I’d imagine most of his people haven’t heard about this yet but you can bet it will be a huge feature of his rallies. And just to make sure he’s positioned as the one true culture warrior, he even re-posted a couple of Truth Social posts that recycled a picture alleged to be DeSantis during his brief tenure as a high school teacher, drinking with some underage girls, with the word “groomer” in the commentary.

It was a shot across the bow and DeSantis didn’t handle it well when a reporter brought it up. He responded with a schoolmarmish reply that he doesn’t spend his time “trying to smear other Republicans.” (It’s true — he spends all his time smearing ordinary citizens.) But that response isn’t going to work with Trump or the MAGA crowd. The dustbin of GOP history is littered with the political careers of Republicans who failed to parry his insults. And those who tried fared little better. He had better figure out how to take a punch from Trump or he’ll be out as quickly as you can say the words “Scott Walker.”

But Trump isn’t just trying to run to DeSantis’ right on the culture war. He’s doing something clever that helped him greatly in 2016 and will likely help him again. He’s running to his left on economics. He’s already trapped him (and the rest of the field) on the issue of cutting Social Security and Medicare, which almost all of them have supported in the recent past, including DeSantis. He’s also tying him to former Florida Gov. Jeb Bush and former Speaker Paul Ryan, the hated RINO, by posting a video in which DeSantis praises Ryan’s economic program — which proposed privatizing Social Security and Medicare. Sure the House Republicans became hysterical when Biden said they wanted to do all that in his State of the Union address, but Trump saying it too and using Biden’s attack lines against his rivals makes for an interesting dynamic, to say the least.

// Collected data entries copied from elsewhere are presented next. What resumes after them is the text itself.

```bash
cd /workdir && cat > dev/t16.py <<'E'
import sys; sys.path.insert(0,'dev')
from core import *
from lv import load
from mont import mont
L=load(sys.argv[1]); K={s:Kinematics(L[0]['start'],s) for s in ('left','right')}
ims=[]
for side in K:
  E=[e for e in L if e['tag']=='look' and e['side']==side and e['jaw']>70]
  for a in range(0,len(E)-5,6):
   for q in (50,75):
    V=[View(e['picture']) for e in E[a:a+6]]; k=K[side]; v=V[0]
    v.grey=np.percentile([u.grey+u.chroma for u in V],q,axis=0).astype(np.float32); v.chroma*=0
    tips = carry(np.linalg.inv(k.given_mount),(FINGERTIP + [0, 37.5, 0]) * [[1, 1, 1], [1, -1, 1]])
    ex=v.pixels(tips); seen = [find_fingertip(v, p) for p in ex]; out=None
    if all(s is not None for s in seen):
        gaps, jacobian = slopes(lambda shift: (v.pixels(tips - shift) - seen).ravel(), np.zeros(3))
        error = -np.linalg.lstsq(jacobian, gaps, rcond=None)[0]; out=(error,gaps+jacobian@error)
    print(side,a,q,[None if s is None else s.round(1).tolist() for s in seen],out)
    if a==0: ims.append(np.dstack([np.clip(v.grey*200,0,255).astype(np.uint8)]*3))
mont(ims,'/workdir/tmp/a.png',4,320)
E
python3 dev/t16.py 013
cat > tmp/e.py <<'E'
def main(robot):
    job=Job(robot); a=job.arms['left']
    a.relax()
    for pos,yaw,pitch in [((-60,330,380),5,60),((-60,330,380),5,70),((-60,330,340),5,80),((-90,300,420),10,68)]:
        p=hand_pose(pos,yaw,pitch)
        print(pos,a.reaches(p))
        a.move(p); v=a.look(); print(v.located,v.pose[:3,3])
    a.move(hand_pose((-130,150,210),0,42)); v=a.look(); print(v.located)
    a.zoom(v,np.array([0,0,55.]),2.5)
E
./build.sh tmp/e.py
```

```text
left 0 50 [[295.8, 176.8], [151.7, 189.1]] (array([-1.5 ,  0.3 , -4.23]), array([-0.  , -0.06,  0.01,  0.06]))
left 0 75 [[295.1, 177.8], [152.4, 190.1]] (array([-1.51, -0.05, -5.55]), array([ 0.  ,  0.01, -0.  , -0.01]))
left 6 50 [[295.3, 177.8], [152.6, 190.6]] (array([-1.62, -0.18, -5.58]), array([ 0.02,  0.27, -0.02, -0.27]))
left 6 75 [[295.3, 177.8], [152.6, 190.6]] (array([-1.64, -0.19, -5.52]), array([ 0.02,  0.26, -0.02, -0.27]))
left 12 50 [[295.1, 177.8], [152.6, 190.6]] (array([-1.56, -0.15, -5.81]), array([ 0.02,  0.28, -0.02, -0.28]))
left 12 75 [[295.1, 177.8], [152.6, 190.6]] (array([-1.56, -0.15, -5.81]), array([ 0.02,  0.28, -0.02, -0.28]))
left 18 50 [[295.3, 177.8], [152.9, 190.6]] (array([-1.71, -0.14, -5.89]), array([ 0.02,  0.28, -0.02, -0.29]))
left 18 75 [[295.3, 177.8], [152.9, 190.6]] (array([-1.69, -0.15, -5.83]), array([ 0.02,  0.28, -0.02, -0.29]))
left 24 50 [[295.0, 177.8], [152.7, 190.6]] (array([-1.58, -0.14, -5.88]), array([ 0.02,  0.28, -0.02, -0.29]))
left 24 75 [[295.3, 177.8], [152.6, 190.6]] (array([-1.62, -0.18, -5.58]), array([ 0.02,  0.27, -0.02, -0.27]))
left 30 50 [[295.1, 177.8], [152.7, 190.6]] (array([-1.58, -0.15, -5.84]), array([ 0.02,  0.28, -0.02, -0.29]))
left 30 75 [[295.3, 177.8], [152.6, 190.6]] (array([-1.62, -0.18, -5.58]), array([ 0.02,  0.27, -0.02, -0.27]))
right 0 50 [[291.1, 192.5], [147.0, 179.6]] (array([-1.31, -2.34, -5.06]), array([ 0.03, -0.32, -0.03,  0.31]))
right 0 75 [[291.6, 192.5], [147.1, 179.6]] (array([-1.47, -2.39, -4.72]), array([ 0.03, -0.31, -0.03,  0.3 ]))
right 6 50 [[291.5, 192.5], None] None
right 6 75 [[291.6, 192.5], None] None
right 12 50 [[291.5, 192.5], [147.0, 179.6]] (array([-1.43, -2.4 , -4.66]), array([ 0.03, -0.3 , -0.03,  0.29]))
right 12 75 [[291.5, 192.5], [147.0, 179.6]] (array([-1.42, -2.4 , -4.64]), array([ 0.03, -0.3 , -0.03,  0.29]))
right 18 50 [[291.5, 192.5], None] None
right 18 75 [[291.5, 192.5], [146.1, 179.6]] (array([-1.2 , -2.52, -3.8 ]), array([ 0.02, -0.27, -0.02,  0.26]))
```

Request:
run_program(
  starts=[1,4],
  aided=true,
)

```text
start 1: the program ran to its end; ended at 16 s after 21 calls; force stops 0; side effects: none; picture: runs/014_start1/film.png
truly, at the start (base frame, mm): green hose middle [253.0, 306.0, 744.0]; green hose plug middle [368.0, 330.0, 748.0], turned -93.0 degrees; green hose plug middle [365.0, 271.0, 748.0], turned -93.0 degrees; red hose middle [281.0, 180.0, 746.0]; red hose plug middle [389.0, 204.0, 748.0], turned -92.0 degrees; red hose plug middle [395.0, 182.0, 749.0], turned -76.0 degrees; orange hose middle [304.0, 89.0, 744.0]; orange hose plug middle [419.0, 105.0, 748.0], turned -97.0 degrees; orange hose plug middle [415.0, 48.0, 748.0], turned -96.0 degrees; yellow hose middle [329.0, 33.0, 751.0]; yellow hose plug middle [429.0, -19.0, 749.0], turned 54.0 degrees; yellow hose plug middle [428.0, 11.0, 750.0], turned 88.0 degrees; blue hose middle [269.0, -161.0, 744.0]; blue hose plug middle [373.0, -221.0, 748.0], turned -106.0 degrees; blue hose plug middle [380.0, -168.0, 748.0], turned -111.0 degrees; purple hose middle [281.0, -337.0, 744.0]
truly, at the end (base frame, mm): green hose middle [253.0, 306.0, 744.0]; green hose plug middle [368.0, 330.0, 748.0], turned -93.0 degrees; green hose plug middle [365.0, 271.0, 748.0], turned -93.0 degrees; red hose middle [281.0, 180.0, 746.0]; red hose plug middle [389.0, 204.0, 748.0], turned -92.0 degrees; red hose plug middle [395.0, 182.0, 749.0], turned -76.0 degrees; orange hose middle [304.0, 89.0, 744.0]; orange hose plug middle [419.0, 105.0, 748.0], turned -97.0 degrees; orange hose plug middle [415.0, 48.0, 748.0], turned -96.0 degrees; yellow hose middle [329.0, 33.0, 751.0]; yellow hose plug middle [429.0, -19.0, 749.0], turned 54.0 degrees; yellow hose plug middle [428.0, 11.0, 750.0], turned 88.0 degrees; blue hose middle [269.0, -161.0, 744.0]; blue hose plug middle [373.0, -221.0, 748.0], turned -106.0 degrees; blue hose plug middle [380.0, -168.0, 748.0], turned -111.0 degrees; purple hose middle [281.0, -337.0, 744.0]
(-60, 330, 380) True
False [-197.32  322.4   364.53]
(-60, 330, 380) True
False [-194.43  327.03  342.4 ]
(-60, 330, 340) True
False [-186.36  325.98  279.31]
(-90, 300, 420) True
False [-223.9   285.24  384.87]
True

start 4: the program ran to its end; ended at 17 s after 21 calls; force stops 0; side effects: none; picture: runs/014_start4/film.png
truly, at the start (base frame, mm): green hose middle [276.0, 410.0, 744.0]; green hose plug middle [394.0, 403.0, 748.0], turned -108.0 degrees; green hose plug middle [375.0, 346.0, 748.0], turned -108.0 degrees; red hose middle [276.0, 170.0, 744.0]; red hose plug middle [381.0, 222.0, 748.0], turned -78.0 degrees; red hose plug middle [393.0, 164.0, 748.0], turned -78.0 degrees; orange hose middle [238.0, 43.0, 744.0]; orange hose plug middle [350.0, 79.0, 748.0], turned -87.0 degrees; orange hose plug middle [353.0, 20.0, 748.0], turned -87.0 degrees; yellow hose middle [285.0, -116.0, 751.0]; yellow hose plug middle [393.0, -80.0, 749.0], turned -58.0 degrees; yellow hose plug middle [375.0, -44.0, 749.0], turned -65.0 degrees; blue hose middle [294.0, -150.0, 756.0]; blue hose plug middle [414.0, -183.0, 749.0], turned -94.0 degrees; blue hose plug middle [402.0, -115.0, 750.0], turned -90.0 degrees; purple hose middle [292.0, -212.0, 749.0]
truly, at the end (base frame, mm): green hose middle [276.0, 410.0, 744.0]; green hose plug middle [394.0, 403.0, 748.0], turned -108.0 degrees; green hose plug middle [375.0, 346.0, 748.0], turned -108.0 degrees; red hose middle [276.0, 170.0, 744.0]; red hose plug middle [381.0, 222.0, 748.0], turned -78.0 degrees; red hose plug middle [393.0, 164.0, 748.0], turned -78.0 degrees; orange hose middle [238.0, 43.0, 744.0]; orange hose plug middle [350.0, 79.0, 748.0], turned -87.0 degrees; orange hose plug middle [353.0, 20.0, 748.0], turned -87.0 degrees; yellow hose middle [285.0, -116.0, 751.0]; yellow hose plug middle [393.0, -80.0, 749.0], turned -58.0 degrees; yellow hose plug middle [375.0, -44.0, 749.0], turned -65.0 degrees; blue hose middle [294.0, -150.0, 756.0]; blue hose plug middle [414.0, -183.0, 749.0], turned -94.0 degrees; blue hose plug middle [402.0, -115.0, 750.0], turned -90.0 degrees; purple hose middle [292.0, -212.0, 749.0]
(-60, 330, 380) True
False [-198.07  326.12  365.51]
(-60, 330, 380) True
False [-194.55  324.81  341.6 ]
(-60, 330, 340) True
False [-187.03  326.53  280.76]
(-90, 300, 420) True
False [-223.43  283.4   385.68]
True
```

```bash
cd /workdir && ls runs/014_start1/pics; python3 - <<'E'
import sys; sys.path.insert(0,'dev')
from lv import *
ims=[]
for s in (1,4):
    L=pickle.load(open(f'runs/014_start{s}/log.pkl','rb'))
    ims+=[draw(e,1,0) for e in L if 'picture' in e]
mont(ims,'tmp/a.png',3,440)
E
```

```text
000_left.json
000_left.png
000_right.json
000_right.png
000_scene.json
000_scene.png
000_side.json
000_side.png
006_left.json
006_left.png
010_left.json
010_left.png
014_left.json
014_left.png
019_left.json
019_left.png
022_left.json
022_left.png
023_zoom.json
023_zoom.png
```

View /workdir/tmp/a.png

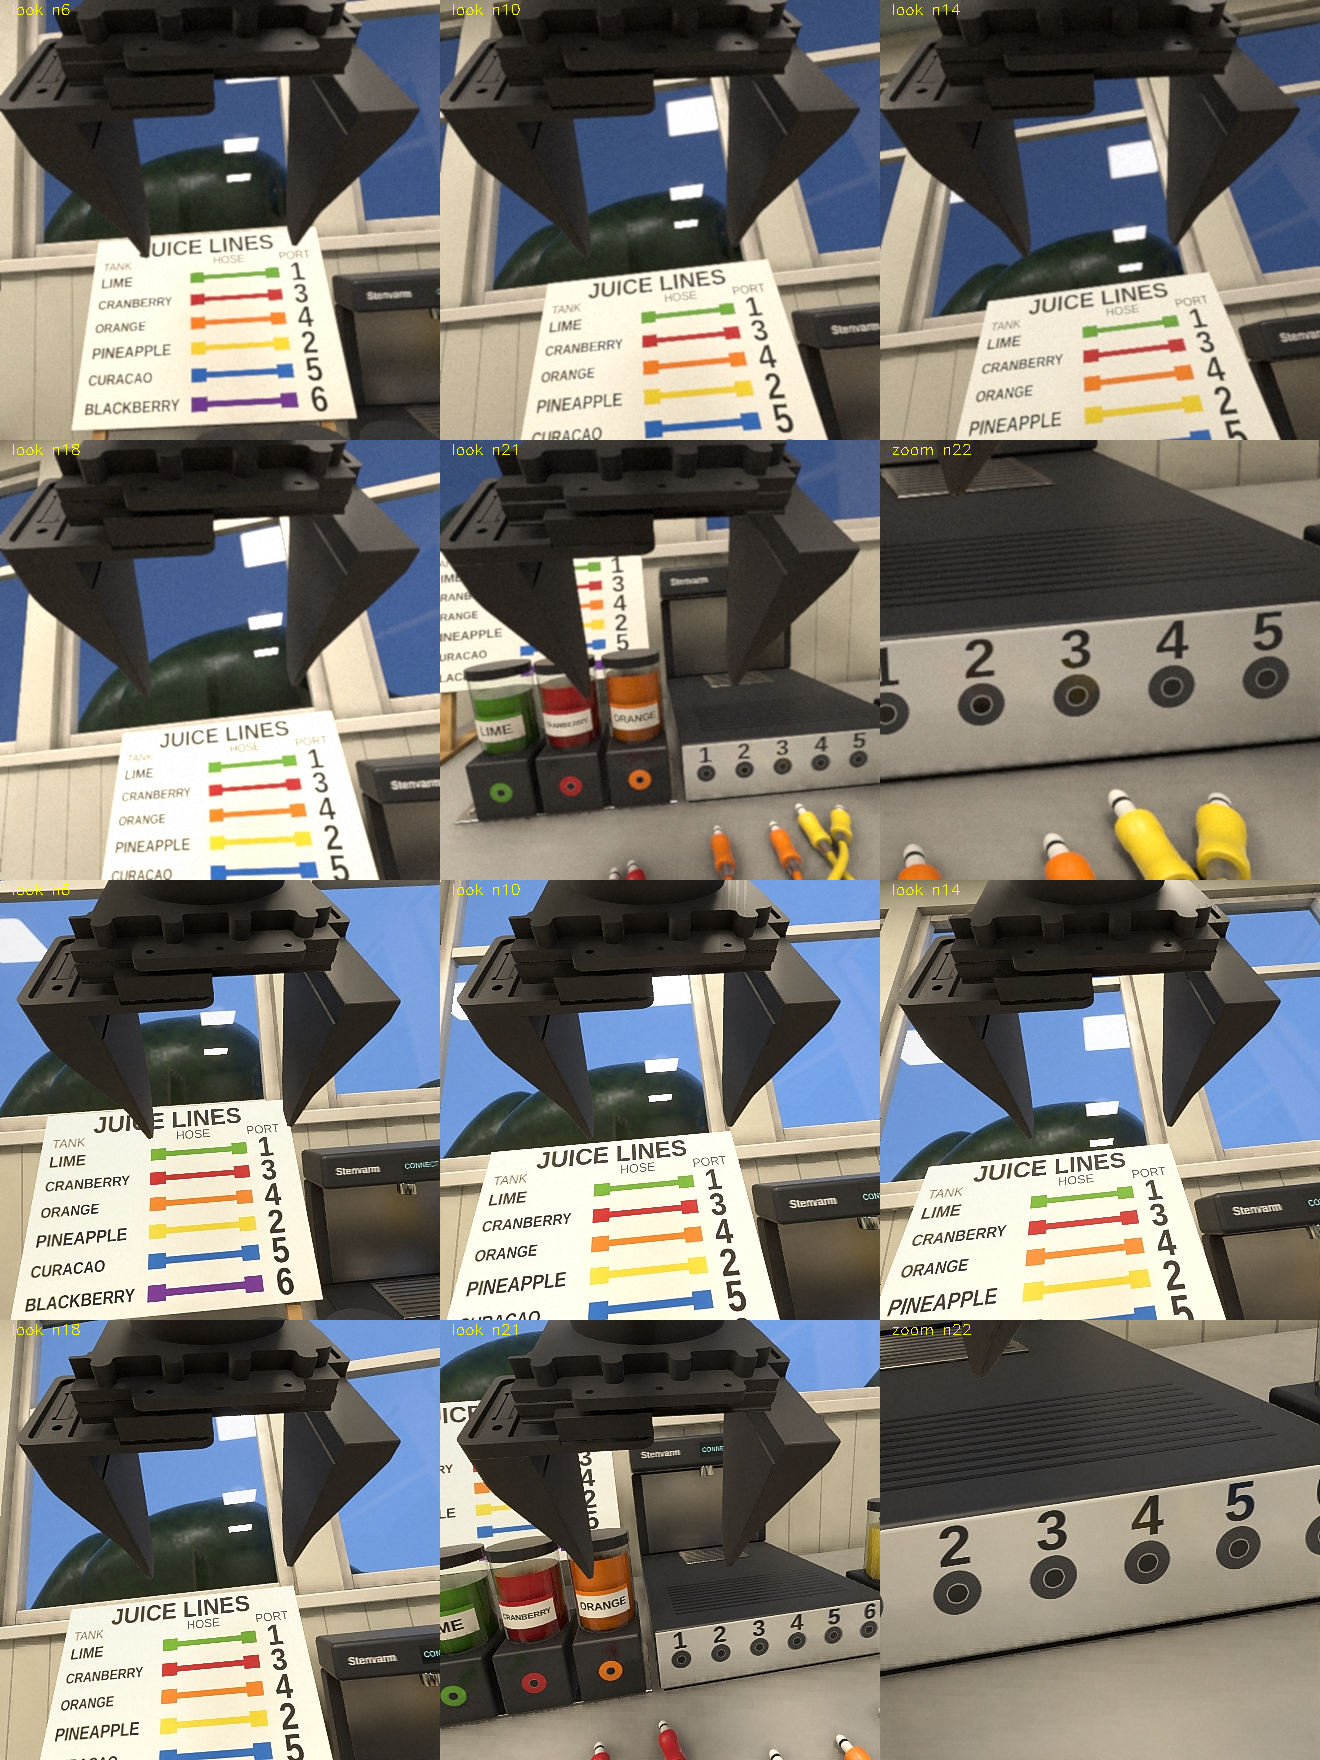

This same formula allowed Trump to vanquish a dozen rivals in 2016 and it could work again.

He has a record now but it’s hard to see how any of these people can persuasively condemn him for any of it since they were in lockstep with him all the way. Donald Trump, former president and current head of the Republican Party, is managing to do something seemingly impossible: He’s running as an outsider and making Ron DeSantis (or whomever else is left standing) into the swampy establishment.

Does the Republican Party want that this time? Just watch Fox for a few minutes or Steve Bannon’s War Room and you’ll get your answer. The only question is whether Trump can convince them that he’s their guy one more time.